ECI data shows that the registered 18-19 group comprises 1.66 per cent of the total electors.
Editorial | New Delhi | March 16, 2019 12:40 am
As India celebrates its great tradition of universal adult suffrage and with the electorate in the country (electoral rolls in January 2019) of around 900 million, up by 84 million from the 814.5 million registered voters in 2014, two fundamental issues crop up. The first is of the millions being excluded from the process and the categories being thus disenfranchised. Informed estimates say that some 52 million voters will not find their names on the voters’ list, signifying that the ballots are clearly not voting for these Indians. The mammoth numbers have been calculated from the 2018 electoral rolls that suffered from an undercount of around six per cent. Researchers established that there should have been 931 million eligible voters, while 878 million were recorded.

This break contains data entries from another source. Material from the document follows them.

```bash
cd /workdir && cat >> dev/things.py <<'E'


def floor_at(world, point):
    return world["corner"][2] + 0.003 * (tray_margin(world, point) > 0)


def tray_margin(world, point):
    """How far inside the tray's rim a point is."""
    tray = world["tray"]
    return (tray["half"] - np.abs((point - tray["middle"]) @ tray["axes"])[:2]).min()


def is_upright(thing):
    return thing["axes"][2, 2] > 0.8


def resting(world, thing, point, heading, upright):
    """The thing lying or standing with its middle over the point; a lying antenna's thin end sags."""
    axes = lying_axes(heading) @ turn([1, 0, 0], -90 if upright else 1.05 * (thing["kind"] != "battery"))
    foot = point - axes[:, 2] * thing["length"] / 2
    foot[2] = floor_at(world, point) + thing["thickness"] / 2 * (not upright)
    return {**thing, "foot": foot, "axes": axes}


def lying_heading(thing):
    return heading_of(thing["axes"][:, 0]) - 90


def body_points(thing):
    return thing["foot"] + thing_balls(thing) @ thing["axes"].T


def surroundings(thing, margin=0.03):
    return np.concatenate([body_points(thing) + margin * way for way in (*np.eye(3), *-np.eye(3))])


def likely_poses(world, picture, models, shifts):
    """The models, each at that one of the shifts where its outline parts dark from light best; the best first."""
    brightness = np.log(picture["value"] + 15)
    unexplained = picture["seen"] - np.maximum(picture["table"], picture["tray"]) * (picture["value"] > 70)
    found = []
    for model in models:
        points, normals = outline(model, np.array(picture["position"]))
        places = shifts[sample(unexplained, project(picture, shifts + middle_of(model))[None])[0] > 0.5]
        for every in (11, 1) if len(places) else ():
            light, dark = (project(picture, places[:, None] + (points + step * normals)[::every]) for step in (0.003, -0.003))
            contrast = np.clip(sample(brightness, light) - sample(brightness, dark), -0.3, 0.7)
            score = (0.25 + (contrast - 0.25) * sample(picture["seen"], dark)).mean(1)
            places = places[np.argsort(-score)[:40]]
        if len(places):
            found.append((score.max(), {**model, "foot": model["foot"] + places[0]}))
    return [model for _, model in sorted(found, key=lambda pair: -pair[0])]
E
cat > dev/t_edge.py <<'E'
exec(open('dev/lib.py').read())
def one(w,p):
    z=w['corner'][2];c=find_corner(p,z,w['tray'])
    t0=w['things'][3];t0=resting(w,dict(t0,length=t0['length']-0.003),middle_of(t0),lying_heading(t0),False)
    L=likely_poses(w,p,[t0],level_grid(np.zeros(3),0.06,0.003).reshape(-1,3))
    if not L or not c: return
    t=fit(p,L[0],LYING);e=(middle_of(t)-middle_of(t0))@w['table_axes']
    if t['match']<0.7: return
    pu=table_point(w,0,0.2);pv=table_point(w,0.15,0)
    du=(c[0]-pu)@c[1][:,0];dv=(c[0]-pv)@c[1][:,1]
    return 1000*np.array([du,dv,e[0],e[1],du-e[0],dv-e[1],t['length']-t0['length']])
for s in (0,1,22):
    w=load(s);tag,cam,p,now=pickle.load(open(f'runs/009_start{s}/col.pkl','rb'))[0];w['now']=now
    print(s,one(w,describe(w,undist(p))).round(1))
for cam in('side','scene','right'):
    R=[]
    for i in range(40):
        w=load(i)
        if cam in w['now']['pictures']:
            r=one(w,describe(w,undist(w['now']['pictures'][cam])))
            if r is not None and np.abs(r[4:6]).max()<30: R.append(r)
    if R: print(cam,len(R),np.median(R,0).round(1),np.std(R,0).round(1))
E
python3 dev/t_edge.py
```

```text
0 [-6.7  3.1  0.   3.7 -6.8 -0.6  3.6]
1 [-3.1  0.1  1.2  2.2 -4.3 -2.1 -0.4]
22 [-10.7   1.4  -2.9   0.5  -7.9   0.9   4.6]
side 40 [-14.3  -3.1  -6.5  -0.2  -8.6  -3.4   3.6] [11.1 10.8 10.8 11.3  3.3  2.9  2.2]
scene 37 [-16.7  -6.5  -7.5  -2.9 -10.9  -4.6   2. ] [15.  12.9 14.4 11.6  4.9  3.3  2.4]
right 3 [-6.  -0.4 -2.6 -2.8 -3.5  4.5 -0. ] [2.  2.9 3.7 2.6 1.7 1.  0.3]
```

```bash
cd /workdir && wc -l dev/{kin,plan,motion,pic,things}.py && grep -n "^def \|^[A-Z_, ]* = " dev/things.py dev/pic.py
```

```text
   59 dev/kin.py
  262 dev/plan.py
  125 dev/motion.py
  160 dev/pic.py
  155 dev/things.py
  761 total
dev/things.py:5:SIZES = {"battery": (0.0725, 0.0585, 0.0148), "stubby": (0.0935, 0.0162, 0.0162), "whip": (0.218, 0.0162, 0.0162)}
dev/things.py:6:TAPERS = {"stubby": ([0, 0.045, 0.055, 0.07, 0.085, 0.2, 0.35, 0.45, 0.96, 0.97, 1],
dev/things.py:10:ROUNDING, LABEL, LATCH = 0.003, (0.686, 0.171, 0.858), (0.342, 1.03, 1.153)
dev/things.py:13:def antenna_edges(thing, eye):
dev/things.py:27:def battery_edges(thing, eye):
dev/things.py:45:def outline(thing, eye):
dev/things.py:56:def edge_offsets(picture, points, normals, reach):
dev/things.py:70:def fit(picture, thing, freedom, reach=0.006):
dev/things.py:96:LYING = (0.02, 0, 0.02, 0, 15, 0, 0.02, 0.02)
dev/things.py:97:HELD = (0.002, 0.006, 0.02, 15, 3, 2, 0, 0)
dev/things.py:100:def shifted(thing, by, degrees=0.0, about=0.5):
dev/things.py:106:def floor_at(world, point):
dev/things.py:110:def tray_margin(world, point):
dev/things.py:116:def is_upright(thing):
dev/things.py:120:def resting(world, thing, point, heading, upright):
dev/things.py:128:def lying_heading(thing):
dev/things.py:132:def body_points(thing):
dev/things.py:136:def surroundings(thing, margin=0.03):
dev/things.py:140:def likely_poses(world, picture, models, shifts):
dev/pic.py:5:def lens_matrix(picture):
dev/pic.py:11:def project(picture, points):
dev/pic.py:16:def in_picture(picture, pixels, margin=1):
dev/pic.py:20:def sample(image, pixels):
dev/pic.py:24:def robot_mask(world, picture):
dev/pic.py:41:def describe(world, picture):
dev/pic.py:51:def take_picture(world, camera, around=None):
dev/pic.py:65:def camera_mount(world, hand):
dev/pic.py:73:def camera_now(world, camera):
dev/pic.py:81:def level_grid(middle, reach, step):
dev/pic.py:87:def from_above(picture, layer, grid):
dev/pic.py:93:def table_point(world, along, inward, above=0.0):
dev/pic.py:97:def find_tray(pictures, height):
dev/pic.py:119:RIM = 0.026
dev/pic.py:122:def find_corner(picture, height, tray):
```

Commendable work has been done in this field by the Janagraha Centre for Citizenship and Democracy and, combining the result of its studies along with census figures, data from the Election Commission of India (ECI) and chief electoral officers from different states, a discernible decrease in electoral counts vis-à-vis the census numbers becomes evident. This is true of 12 of 14 states for which data was available in public domain; under representation being the highest in the lowest age group and booth-level training being found to be woeful.
It is difficult to accept the argument that low voter registrations amongst the young ~ ECI data shows a substantial fall here ~ is prompted by voter disinterest; it may well be on account of the ECI’s inability to tackle these burgeoning additions to the first-time-voter ranks. ECI data shows that the registered 18-19 group comprises 1.66 per cent of the total electors. Clearly booth level officers are overwhelmed by the size of the task, made herculean by the new-found need to link them with Aadhaar documentation. It is nobody’s case that this is not a complex business that demands painstaking attention to detail but the failure to register even one willing voter represents the violation of a democratic right. Curiously, this decline reverses earlier trends of the voter count moving up faster vis-à-vis the census counts; by as much as 10.2 per cent in 1999. This reversal could be explained by removal of the names of the dead (or not so dead) and the duplicates, courtesy careful scrutiny. Nearly two per cent of Telangana’s voters were thrown out of the rolls. Because of Aadhaar linkage issues, according to responses obtained under the Right to Information Act, names were struck off the rolls without anyone cross-checking the ground realities. The more sinister finding is that women and, in some areas, Muslims, are the worst afflicted by this voter registry correction or purge, as the case might be. It is one thing for political parties to commit perjury while swearing commitment to the people of India; it is another to take away the only right that some poor Indians have.